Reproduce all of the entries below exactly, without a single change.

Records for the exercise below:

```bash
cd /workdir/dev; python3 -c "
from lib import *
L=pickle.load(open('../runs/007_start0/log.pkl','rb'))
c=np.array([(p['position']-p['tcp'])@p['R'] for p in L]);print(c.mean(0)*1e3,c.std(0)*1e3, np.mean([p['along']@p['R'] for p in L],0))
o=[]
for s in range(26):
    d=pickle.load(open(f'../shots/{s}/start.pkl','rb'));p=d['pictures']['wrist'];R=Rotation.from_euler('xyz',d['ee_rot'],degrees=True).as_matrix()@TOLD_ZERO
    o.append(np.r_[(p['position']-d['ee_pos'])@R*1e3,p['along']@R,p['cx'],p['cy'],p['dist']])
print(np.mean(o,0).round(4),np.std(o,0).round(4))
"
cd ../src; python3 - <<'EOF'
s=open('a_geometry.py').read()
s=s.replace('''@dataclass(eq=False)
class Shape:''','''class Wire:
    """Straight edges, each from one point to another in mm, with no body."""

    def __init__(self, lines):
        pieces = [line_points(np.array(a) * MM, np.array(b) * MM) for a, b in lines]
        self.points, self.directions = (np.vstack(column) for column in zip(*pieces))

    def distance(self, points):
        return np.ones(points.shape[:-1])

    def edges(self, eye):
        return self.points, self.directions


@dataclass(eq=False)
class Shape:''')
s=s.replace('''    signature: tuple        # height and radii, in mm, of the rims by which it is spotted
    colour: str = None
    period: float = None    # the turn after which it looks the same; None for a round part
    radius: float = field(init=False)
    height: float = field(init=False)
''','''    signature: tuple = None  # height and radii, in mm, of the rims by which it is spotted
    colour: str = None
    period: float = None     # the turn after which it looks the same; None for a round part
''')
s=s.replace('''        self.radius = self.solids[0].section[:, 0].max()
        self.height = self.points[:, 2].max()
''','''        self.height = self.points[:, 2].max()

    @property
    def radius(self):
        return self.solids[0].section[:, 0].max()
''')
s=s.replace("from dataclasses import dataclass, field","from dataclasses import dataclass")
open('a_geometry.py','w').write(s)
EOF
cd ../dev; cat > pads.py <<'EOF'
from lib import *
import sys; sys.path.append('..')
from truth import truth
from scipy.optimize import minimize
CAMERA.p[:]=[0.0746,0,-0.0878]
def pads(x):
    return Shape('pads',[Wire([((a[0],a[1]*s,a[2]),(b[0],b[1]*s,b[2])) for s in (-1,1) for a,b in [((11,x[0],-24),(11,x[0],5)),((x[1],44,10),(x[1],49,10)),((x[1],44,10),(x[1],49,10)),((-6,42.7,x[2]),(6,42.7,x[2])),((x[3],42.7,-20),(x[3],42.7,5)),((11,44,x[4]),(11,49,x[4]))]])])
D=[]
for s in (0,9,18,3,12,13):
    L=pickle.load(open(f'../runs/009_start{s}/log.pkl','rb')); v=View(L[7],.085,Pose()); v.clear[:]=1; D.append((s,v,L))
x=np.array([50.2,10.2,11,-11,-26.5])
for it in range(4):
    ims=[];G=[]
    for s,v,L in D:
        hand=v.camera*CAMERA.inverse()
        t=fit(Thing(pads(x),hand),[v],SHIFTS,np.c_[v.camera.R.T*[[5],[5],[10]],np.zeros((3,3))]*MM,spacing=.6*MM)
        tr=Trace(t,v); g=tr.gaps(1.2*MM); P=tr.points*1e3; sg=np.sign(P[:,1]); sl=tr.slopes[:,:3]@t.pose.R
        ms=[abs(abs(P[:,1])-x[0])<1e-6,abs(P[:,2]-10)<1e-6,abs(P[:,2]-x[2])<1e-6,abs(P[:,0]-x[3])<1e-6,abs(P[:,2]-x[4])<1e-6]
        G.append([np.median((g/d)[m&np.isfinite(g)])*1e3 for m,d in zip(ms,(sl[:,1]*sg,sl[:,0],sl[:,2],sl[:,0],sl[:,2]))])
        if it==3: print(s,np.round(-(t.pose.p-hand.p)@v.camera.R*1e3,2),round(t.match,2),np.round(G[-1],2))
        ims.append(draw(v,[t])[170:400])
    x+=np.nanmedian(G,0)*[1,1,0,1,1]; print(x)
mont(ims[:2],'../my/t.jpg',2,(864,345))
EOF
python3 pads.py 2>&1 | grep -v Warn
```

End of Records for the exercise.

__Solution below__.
```bash
cd /workdir/dev; python3 -c "
from lib import *
L=pickle.load(open('../runs/007_start0/log.pkl','rb'))
c=np.array([(p['position']-p['tcp'])@p['R'] for p in L]);print(c.mean(0)*1e3,c.std(0)*1e3, np.mean([p['along']@p['R'] for p in L],0))
o=[]
for s in range(26):
    d=pickle.load(open(f'../shots/{s}/start.pkl','rb'));p=d['pictures']['wrist'];R=Rotation.from_euler('xyz',d['ee_rot'],degrees=True).as_matrix()@TOLD_ZERO
    o.append(np.r_[(p['position']-d['ee_pos'])@R*1e3,p['along']@R,p['cx'],p['cy'],p['dist']])
print(np.mean(o,0).round(4),np.std(o,0).round(4))
"
cd ../src; python3 - <<'EOF'
s=open('a_geometry.py').read()
s=s.replace('''@dataclass(eq=False)
class Shape:''','''class Wire:
    """Straight edges, each from one point to another in mm, with no body."""

    def __init__(self, lines):
        pieces = [line_points(np.array(a) * MM, np.array(b) * MM) for a, b in lines]
        self.points, self.directions = (np.vstack(column) for column in zip(*pieces))

    def distance(self, points):
        return np.ones(points.shape[:-1])

    def edges(self, eye):
        return self.points, self.directions


@dataclass(eq=False)
class Shape:''')
s=s.replace('''    signature: tuple        # height and radii, in mm, of the rims by which it is spotted
    colour: str = None
    period: float = None    # the turn after which it looks the same; None for a round part
    radius: float = field(init=False)
    height: float = field(init=False)
''','''    signature: tuple = None  # height and radii, in mm, of the rims by which it is spotted
    colour: str = None
    period: float = None     # the turn after which it looks the same; None for a round part
''')
s=s.replace('''        self.radius = self.solids[0].section[:, 0].max()
        self.height = self.points[:, 2].max()
''','''        self.height = self.points[:, 2].max()

    @property
    def radius(self):
        return self.solids[0].section[:, 0].max()
''')
s=s.replace("from dataclasses import dataclass, field","from dataclasses import dataclass")
open('a_geometry.py','w').write(s)
EOF
cd ../dev; cat > pads.py <<'EOF'
from lib import *
import sys; sys.path.append('..')
from truth import truth
from scipy.optimize import minimize
CAMERA.p[:]=[0.0746,0,-0.0878]
def pads(x):
    return Shape('pads',[Wire([((a[0],a[1]*s,a[2]),(b[0],b[1]*s,b[2])) for s in (-1,1) for a,b in [((11,x[0],-24),(11,x[0],5)),((x[1],44,10),(x[1],49,10)),((x[1],44,10),(x[1],49,10)),((-6,42.7,x[2]),(6,42.7,x[2])),((x[3],42.7,-20),(x[3],42.7,5)),((11,44,x[4]),(11,49,x[4]))]])])
D=[]
for s in (0,9,18,3,12,13):
    L=pickle.load(open(f'../runs/009_start{s}/log.pkl','rb')); v=View(L[7],.085,Pose()); v.clear[:]=1; D.append((s,v,L))
x=np.array([50.2,10.2,11,-11,-26.5])
for it in range(4):
    ims=[];G=[]
    for s,v,L in D:
        hand=v.camera*CAMERA.inverse()
        t=fit(Thing(pads(x),hand),[v],SHIFTS,np.c_[v.camera.R.T*[[5],[5],[10]],np.zeros((3,3))]*MM,spacing=.6*MM)
        tr=Trace(t,v); g=tr.gaps(1.2*MM); P=tr.points*1e3; sg=np.sign(P[:,1]); sl=tr.slopes[:,:3]@t.pose.R
        ms=[abs(abs(P[:,1])-x[0])<1e-6,abs(P[:,2]-10)<1e-6,abs(P[:,2]-x[2])<1e-6,abs(P[:,0]-x[3])<1e-6,abs(P[:,2]-x[4])<1e-6]
        G.append([np.median((g/d)[m&np.isfinite(g)])*1e3 for m,d in zip(ms,(sl[:,1]*sg,sl[:,0],sl[:,2],sl[:,0],sl[:,2]))])
        if it==3: print(s,np.round(-(t.pose.p-hand.p)@v.camera.R*1e3,2),round(t.match,2),np.round(G[-1],2))
        ims.append(draw(v,[t])[170:400])
    x+=np.nanmedian(G,0)*[1,1,0,1,1]; print(x)
mont(ims[:2],'../my/t.jpg',2,(864,345))
EOF
python3 pads.py 2>&1 | grep -v Warn
```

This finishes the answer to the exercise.